As Chassin’s voice got stronger, he grew calmer. As he spoke, he saw a look of pain on Tarrants’ face. McCrummen, watching, said he saw Tarrants “almost crumble. It was so obvious, the remorse of the memory.”

Chassin recalled how a few weeks earlier, sitting in synagogue on Yom Kippur, the Day of Atonement, he had heard the voice of God.

“God told me: ‘You have to forgive him for what he did to you. And then, for all the hatred and disgust you felt toward him, you have to ask Tommy to forgive you.’” Chassin said, his voicing breaking.
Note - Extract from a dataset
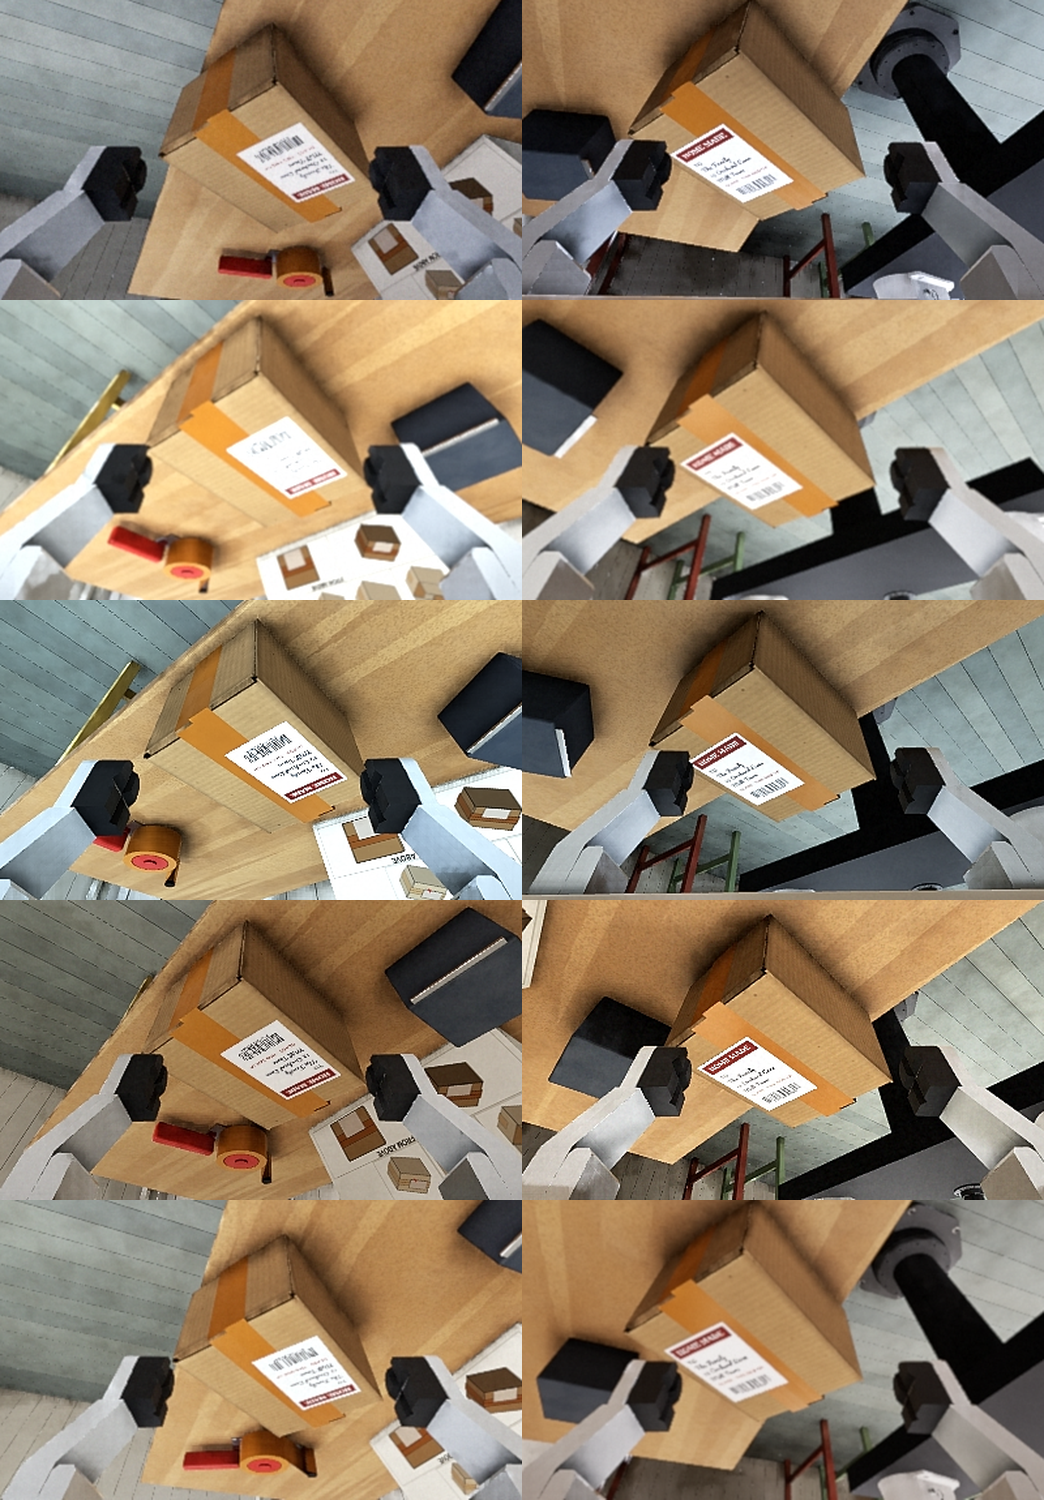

The hall fell silent. Quietly, Tarrants answered: “I appreciate you being so gracious and forgiving. I’m very grateful, Stan, for your having the courage to come and share your forgiveness.”

Chassin walked forward and held out his hand to shake. The two men embraced. Chassin was weeping.

Tarrants, who had never had anyone approach him from his past like this, felt anguished to know of the pain he had inflicted on Chassin all these years. He wondered who else from his past might still be carrying old wounds, who else he must still reconcile with.

McCrummen returned to the podium, tears in his eyes at the extraordinary event he had just witnessed.

“In the fullness of your love, you give us a heart and a mind, to recognize this,” McCrummen prayed. “Thank you for seeing us and hearing us and not giving up on us.”

Chassin said his life has been changed.

And Tarrants said the encounter “‘raises questions that may lead to a new phase” in his own life, “a new journey.” What more can he do to combat racism and anti-Semitism? “Where will this lead me?” he asked.

Several weeks later, Chassin returned to his old high school to walk the grounds and recall the encounter that “joined our lives.” He, too, spoke of reconciliation, of God’s presence, of “a new phase of my life.”

Then he turned a corner on an alley and spotted a swastika spray-painted on a wall. For a moment, Chassin is taken aback.

“It makes me so sad,” he said.

He realized what lies ahead for him. His mission now, like that of Tarrants, is to further education about hatred and about forgiveness.

“The ignorance,” he said, “never goes away.”